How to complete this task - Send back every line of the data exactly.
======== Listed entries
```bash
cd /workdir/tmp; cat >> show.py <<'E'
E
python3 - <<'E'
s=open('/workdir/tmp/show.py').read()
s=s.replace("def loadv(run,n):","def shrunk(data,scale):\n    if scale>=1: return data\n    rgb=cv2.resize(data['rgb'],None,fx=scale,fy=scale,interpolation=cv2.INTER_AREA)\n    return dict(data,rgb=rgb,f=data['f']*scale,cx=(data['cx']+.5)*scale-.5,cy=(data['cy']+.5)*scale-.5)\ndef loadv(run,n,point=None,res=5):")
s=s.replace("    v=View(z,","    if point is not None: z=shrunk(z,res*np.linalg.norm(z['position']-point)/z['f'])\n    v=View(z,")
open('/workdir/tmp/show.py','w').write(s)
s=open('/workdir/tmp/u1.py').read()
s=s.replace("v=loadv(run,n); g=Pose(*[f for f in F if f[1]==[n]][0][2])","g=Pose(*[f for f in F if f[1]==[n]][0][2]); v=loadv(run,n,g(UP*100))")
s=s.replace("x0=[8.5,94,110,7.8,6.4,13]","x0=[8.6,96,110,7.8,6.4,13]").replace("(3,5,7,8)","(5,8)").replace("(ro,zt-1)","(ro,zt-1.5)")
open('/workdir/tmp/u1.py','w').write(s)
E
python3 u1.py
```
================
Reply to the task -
```bash
cd /workdir/tmp; cat >> show.py <<'E'
E
python3 - <<'E'
s=open('/workdir/tmp/show.py').read()
s=s.replace("def loadv(run,n):","def shrunk(data,scale):\n    if scale>=1: return data\n    rgb=cv2.resize(data['rgb'],None,fx=scale,fy=scale,interpolation=cv2.INTER_AREA)\n    return dict(data,rgb=rgb,f=data['f']*scale,cx=(data['cx']+.5)*scale-.5,cy=(data['cy']+.5)*scale-.5)\ndef loadv(run,n,point=None,res=5):")
s=s.replace("    v=View(z,","    if point is not None: z=shrunk(z,res*np.linalg.norm(z['position']-point)/z['f'])\n    v=View(z,")
open('/workdir/tmp/show.py','w').write(s)
s=open('/workdir/tmp/u1.py').read()
s=s.replace("v=loadv(run,n); g=Pose(*[f for f in F if f[1]==[n]][0][2])","g=Pose(*[f for f in F if f[1]==[n]][0][2]); v=loadv(run,n,g(UP*100))")
s=s.replace("x0=[8.5,94,110,7.8,6.4,13]","x0=[8.6,96,110,7.8,6.4,13]").replace("(3,5,7,8)","(5,8)").replace("(ro,zt-1)","(ro,zt-1.5)")
open('/workdir/tmp/u1.py','w').write(s)
E
python3 u1.py
```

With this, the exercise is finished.